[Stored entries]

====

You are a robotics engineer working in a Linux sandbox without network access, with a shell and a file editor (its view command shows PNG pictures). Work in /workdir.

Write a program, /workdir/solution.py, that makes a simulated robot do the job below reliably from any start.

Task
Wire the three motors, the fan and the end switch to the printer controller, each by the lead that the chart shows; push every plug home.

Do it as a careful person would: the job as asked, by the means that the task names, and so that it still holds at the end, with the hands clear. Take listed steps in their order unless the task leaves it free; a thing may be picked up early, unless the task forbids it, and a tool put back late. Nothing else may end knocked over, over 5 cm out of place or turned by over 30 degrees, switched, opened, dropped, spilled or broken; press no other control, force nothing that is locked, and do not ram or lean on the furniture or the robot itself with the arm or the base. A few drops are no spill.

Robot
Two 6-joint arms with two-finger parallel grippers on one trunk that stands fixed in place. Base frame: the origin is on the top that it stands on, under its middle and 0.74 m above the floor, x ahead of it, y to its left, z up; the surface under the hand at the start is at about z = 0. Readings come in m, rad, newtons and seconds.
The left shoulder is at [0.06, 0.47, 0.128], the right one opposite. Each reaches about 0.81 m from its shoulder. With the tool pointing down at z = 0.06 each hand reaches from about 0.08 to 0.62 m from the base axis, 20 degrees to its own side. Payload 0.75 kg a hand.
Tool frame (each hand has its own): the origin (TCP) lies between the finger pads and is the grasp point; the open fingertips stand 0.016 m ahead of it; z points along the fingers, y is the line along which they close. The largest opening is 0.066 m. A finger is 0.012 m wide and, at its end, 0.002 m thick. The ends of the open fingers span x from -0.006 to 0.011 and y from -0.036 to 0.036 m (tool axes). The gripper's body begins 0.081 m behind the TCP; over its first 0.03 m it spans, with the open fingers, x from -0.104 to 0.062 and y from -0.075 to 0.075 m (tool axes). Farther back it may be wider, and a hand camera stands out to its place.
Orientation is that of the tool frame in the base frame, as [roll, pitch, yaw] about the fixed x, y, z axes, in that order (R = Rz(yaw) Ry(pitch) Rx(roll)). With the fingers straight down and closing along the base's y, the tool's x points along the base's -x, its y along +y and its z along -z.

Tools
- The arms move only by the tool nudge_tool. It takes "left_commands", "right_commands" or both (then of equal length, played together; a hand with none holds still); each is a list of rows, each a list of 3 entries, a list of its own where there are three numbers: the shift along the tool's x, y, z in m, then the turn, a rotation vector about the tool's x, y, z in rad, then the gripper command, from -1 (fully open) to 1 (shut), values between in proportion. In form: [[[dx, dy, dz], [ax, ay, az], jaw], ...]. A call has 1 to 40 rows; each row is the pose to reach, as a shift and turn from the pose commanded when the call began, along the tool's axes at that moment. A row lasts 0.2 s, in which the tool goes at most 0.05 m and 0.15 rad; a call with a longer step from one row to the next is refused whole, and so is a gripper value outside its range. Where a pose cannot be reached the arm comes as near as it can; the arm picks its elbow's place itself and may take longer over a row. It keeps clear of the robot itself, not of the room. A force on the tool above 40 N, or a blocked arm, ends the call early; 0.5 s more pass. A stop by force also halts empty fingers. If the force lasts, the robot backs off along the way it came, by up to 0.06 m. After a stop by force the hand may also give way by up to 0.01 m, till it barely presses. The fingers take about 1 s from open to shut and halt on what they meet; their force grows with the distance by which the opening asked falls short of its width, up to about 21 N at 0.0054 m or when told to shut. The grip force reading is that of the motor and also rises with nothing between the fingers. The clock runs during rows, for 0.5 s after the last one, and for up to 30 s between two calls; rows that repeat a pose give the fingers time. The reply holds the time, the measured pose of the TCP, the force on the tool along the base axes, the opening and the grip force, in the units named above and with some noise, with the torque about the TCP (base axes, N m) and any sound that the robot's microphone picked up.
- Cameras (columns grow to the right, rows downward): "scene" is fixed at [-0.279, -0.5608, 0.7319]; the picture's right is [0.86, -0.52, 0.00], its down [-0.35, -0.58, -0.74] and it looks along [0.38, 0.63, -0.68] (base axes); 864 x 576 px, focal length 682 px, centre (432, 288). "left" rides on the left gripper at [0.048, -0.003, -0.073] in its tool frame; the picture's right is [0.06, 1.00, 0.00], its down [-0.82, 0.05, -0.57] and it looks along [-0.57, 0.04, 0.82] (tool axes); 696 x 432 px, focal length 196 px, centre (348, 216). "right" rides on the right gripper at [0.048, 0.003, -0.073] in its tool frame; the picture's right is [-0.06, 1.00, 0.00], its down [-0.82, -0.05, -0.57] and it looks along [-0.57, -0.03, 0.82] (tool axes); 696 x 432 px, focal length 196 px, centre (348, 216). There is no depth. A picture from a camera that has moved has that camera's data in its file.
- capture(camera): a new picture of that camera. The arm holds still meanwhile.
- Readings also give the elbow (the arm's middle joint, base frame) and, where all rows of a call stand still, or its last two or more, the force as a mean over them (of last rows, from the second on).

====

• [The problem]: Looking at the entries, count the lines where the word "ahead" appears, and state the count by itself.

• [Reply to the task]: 2